Augsburg: apud Joannem Preatorium, 1596.

Books I-II of De arte venandi cum avibus, edited by Marcus Welser from a very old, incomplete defective manuscript, which lacked Books III-IV. More than a dissertation on hunting, this work is considered the first zoological treatise written in the critical spirt of modern science, centuries before the scientific revolution. Besides the most detailed exposition of the method of hunting with falcons, the work concerns the anatomy of birds, a description of avian habits, and the excursion of migratory birds. Written during the 1240s by Frederick II, Holy Roman Emperor, who was also an accomplished linguist and scholar, the original manuscript was lost in 1248 at the siege of Parma.
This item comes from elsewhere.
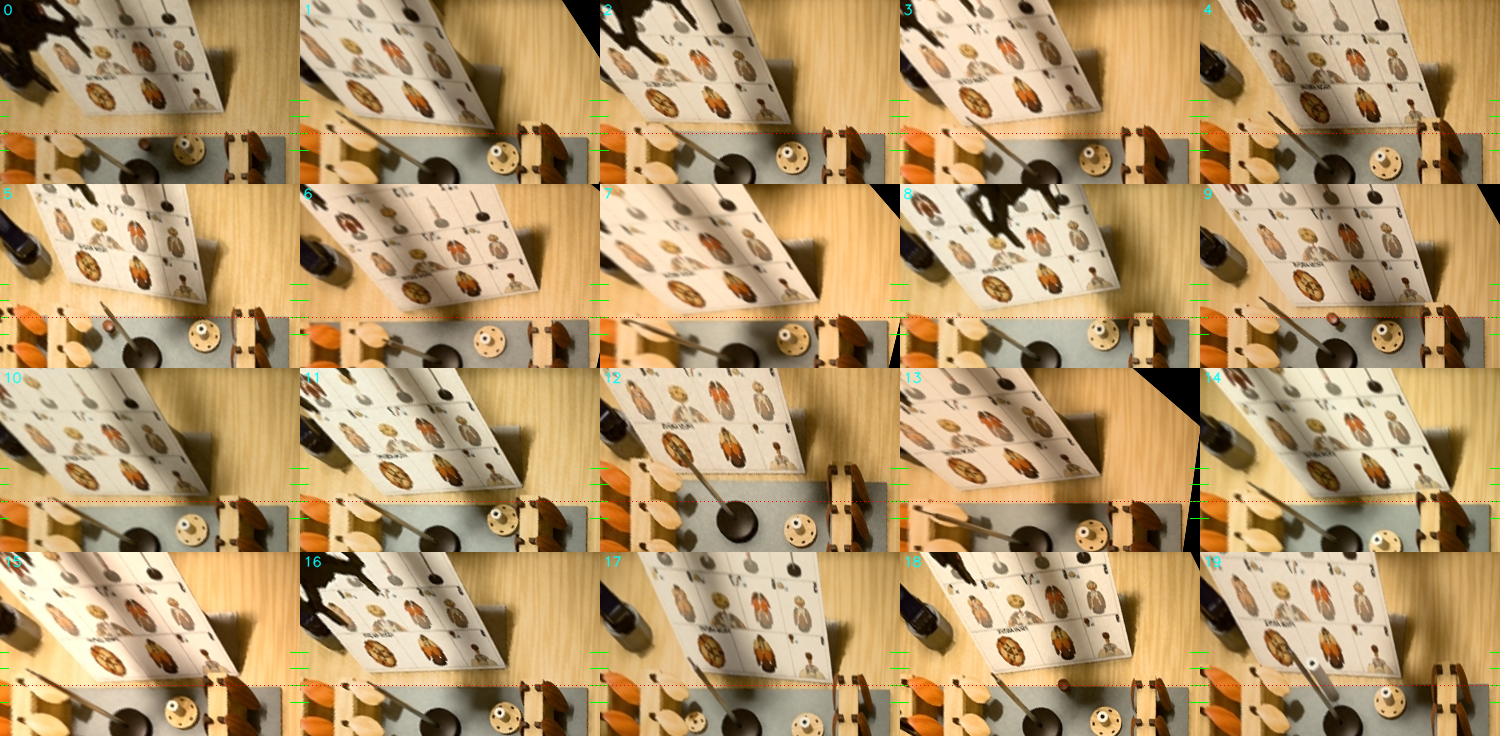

Manuscripts of De arte venandi cum avibus exist in a two-book version at Rome, Vienna, Paris (2x), Geneva and Stuttgart, and in a six-book version at Bologna, Paris, Nantes, Valencia, Rennes, and Oxford. The most famous is an illuminated manuscript commissioned by Manfred, son of Frederick II: a two-column parchment codex of 111 folios ( Vatican, MS. Pal. Lat. 1071). This manuscript of the two book version and is illustrated with brilliantly colored, extraordinarily lifelike, accurate and minute images of birds, their attendants, and the instruments of the art. The manuscript also contains additions made by Manfred, which are all clearly marked in the beginning by notations such as "Rex", "Rex Manfredus" or "addidit Rex".

Facsimile edition of the manuscript: Graz, Austria: Akademische Druck-u. Verlagsanstalt, 1969.  Digital facsimile of the 1596 edition from Google Books at this link

 



Subjects: Medieval Zoology, ZOOLOGY › Ornithology
  • 9352

The art of falconry, being the De arte venandi cum avibus of Frederick II of Hohenstaufen.

Stanford, CA: Stanford University Press, 1943.

English translation of the six-book version of Frederick's work, edited, with numerous appendices, illustrations, and an annotated bibliography of ancient, medieval and modern falconry, by Casey A. Wood and F. Marjorie Fyfe.